The resistor R must therefore be able to dissipate a power of at least 150 mW. A resistor is an electronic component characterized not only by its ohmmic value but also by its maximum power that can dissipate without risk of destruction.



There are resistors that, although having the same resistive value dissipate very different powers, which range from fractions of watt to several tens of watts. They differ in their dimensions or the materials with which they are made.

This is how the technique helps builders can reduce the size of resistors while maintaining strong powers.

From the temperature increase produced by the dissipation of the power in heat, derives an important fact. Previously, it has been said that the higher the temperature of a body, the greater the agitation of its atoms is important, this is true also for resistances and in general for all drivers.

But if the atoms move with greater amplitude, it is easier for them to find themselves on the path of the charges constituting the electric current flowing in the conductor. We can then deduce that :

By increasing the temperature of a conductor, its electrical resistance increases. This increase in resistance is different from one material to another.

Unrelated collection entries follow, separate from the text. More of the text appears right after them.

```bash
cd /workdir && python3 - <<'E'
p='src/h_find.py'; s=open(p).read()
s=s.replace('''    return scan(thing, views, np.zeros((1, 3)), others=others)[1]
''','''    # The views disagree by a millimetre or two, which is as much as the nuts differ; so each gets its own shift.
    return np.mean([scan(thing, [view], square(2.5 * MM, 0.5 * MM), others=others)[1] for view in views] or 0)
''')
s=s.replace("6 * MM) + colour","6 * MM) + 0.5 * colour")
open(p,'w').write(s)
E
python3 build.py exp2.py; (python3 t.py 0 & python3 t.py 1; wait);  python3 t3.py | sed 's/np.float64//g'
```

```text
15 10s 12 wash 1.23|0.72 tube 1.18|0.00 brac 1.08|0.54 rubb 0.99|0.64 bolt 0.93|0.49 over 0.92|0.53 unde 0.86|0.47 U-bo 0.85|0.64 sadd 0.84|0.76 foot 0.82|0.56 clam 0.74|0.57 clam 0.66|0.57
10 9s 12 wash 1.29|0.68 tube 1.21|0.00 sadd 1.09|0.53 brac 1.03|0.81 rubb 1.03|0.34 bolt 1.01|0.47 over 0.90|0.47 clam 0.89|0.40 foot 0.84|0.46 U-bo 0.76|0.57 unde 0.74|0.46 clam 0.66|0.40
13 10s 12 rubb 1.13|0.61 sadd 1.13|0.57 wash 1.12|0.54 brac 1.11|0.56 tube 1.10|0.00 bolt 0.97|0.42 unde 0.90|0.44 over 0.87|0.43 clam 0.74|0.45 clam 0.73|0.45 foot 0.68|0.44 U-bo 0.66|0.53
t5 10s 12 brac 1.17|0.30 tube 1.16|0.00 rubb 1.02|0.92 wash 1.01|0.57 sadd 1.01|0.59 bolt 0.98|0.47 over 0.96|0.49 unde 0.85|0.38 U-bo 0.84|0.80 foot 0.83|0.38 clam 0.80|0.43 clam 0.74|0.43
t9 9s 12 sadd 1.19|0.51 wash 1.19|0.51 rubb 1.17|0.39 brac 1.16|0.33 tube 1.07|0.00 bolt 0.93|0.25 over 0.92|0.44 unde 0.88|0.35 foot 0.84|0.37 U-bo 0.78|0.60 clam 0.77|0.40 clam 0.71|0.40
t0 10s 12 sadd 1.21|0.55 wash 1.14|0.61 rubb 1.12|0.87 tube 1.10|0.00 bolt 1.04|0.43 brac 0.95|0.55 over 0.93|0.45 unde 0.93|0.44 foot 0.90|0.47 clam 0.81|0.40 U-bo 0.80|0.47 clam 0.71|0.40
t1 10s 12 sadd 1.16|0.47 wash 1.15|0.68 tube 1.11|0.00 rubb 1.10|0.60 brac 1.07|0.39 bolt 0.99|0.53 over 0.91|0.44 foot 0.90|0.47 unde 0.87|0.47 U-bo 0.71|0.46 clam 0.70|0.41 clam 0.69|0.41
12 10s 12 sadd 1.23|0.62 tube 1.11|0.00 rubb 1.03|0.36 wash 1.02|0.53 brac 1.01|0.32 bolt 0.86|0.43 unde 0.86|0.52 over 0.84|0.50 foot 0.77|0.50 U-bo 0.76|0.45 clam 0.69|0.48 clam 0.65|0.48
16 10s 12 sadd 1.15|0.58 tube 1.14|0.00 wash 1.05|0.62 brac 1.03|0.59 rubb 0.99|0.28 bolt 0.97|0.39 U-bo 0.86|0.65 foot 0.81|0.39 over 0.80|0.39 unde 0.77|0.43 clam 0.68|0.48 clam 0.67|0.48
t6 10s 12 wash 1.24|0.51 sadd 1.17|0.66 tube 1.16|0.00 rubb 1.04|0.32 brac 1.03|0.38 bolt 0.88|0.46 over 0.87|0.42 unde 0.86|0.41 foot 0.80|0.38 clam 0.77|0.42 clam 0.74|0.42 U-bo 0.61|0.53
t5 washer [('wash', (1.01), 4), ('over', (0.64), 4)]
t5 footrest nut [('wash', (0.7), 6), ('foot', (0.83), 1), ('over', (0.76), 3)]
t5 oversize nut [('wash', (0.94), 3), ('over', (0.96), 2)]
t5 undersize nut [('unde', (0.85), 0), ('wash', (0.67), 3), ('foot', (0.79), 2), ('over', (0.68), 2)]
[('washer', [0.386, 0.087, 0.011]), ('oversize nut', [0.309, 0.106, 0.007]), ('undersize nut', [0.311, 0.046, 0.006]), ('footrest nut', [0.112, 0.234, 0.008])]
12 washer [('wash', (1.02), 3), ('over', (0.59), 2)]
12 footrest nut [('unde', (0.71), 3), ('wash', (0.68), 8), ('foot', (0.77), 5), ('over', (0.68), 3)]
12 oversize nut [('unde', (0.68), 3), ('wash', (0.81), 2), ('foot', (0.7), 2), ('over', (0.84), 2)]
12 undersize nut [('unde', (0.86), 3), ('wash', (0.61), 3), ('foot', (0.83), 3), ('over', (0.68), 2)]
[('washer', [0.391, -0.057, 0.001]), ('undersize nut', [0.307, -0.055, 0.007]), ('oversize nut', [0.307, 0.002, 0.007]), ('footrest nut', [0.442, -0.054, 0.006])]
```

For each of them, we can know this increase by means of the coefficient of temperature which indicates how much a 1 Ohm resistance increases when its temperature increases by 1°C and this for a given material.

For the resistors, the manufacturers use materials with a low temperature coefficient so that their resistive value does not undergo significant variation, even if the temperature reaches high values.

In the next lesson, we will meet another fundamental component of electrical circuits : the capacitor. But first of all, we will deal with some simple notions of mathematics so as to understand and how to calculate a capacitor for example, among many others ?

See math, (1st lesson) before taking the lesson of capacitors.